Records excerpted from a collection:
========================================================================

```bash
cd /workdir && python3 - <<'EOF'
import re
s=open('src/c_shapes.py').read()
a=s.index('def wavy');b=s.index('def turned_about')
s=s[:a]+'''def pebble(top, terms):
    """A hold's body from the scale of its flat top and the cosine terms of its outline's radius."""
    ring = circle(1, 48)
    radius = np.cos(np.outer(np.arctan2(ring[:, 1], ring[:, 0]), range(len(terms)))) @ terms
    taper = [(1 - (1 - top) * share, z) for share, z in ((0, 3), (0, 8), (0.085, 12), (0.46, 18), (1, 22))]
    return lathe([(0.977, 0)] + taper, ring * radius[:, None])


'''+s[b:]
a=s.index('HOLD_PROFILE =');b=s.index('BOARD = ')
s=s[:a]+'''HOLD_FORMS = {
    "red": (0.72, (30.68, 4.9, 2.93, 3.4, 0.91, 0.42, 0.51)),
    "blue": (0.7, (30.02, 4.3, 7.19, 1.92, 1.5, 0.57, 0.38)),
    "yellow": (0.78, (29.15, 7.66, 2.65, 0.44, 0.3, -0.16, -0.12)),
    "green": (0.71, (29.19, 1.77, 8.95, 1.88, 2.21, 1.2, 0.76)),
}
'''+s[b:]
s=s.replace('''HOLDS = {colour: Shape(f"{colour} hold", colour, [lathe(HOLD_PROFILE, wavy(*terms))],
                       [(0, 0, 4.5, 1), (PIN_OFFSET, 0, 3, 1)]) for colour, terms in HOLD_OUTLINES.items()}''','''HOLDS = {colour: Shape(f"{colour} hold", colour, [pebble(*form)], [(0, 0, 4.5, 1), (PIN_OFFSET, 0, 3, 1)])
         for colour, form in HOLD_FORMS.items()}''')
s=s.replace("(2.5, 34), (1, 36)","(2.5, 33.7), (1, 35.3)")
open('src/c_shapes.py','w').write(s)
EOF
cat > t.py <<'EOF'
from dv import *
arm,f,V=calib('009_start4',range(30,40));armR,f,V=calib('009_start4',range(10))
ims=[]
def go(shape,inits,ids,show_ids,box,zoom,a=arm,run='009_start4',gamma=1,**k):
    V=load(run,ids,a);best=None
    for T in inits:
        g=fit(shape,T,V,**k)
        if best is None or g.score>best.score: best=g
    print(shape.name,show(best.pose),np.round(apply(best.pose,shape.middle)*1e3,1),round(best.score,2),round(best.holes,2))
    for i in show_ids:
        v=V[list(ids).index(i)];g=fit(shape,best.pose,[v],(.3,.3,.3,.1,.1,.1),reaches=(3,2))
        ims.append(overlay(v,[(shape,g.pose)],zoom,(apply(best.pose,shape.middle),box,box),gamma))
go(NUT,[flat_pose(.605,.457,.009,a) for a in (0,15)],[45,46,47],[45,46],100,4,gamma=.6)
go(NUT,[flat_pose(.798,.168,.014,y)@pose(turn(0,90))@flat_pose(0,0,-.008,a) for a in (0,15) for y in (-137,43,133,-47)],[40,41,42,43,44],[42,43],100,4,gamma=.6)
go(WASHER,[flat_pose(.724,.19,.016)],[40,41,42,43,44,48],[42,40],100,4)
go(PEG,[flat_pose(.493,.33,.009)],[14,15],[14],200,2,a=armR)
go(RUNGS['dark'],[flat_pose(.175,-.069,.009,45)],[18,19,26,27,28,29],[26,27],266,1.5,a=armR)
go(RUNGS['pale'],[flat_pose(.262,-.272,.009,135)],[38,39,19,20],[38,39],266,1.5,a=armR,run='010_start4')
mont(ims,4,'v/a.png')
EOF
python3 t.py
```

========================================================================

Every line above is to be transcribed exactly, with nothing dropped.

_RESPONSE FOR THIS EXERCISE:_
```bash
cd /workdir && python3 - <<'EOF'
import re
s=open('src/c_shapes.py').read()
a=s.index('def wavy');b=s.index('def turned_about')
s=s[:a]+'''def pebble(top, terms):
    """A hold's body from the scale of its flat top and the cosine terms of its outline's radius."""
    ring = circle(1, 48)
    radius = np.cos(np.outer(np.arctan2(ring[:, 1], ring[:, 0]), range(len(terms)))) @ terms
    taper = [(1 - (1 - top) * share, z) for share, z in ((0, 3), (0, 8), (0.085, 12), (0.46, 18), (1, 22))]
    return lathe([(0.977, 0)] + taper, ring * radius[:, None])


'''+s[b:]
a=s.index('HOLD_PROFILE =');b=s.index('BOARD = ')
s=s[:a]+'''HOLD_FORMS = {
    "red": (0.72, (30.68, 4.9, 2.93, 3.4, 0.91, 0.42, 0.51)),
    "blue": (0.7, (30.02, 4.3, 7.19, 1.92, 1.5, 0.57, 0.38)),
    "yellow": (0.78, (29.15, 7.66, 2.65, 0.44, 0.3, -0.16, -0.12)),
    "green": (0.71, (29.19, 1.77, 8.95, 1.88, 2.21, 1.2, 0.76)),
}
'''+s[b:]
s=s.replace('''HOLDS = {colour: Shape(f"{colour} hold", colour, [lathe(HOLD_PROFILE, wavy(*terms))],
                       [(0, 0, 4.5, 1), (PIN_OFFSET, 0, 3, 1)]) for colour, terms in HOLD_OUTLINES.items()}''','''HOLDS = {colour: Shape(f"{colour} hold", colour, [pebble(*form)], [(0, 0, 4.5, 1), (PIN_OFFSET, 0, 3, 1)])
         for colour, form in HOLD_FORMS.items()}''')
s=s.replace("(2.5, 34), (1, 36)","(2.5, 33.7), (1, 35.3)")
open('src/c_shapes.py','w').write(s)
EOF
cat > t.py <<'EOF'
from dv import *
arm,f,V=calib('009_start4',range(30,40));armR,f,V=calib('009_start4',range(10))
ims=[]
def go(shape,inits,ids,show_ids,box,zoom,a=arm,run='009_start4',gamma=1,**k):
    V=load(run,ids,a);best=None
    for T in inits:
        g=fit(shape,T,V,**k)
        if best is None or g.score>best.score: best=g
    print(shape.name,show(best.pose),np.round(apply(best.pose,shape.middle)*1e3,1),round(best.score,2),round(best.holes,2))
    for i in show_ids:
        v=V[list(ids).index(i)];g=fit(shape,best.pose,[v],(.3,.3,.3,.1,.1,.1),reaches=(3,2))
        ims.append(overlay(v,[(shape,g.pose)],zoom,(apply(best.pose,shape.middle),box,box),gamma))
go(NUT,[flat_pose(.605,.457,.009,a) for a in (0,15)],[45,46,47],[45,46],100,4,gamma=.6)
go(NUT,[flat_pose(.798,.168,.014,y)@pose(turn(0,90))@flat_pose(0,0,-.008,a) for a in (0,15) for y in (-137,43,133,-47)],[40,41,42,43,44],[42,43],100,4,gamma=.6)
go(WASHER,[flat_pose(.724,.19,.016)],[40,41,42,43,44,48],[42,40],100,4)
go(PEG,[flat_pose(.493,.33,.009)],[14,15],[14],200,2,a=armR)
go(RUNGS['dark'],[flat_pose(.175,-.069,.009,45)],[18,19,26,27,28,29],[26,27],266,1.5,a=armR)
go(RUNGS['pale'],[flat_pose(.262,-.272,.009,135)],[38,39,19,20],[38,39],266,1.5,a=armR,run='010_start4')
mont(ims,4,'v/a.png')
EOF
python3 t.py
```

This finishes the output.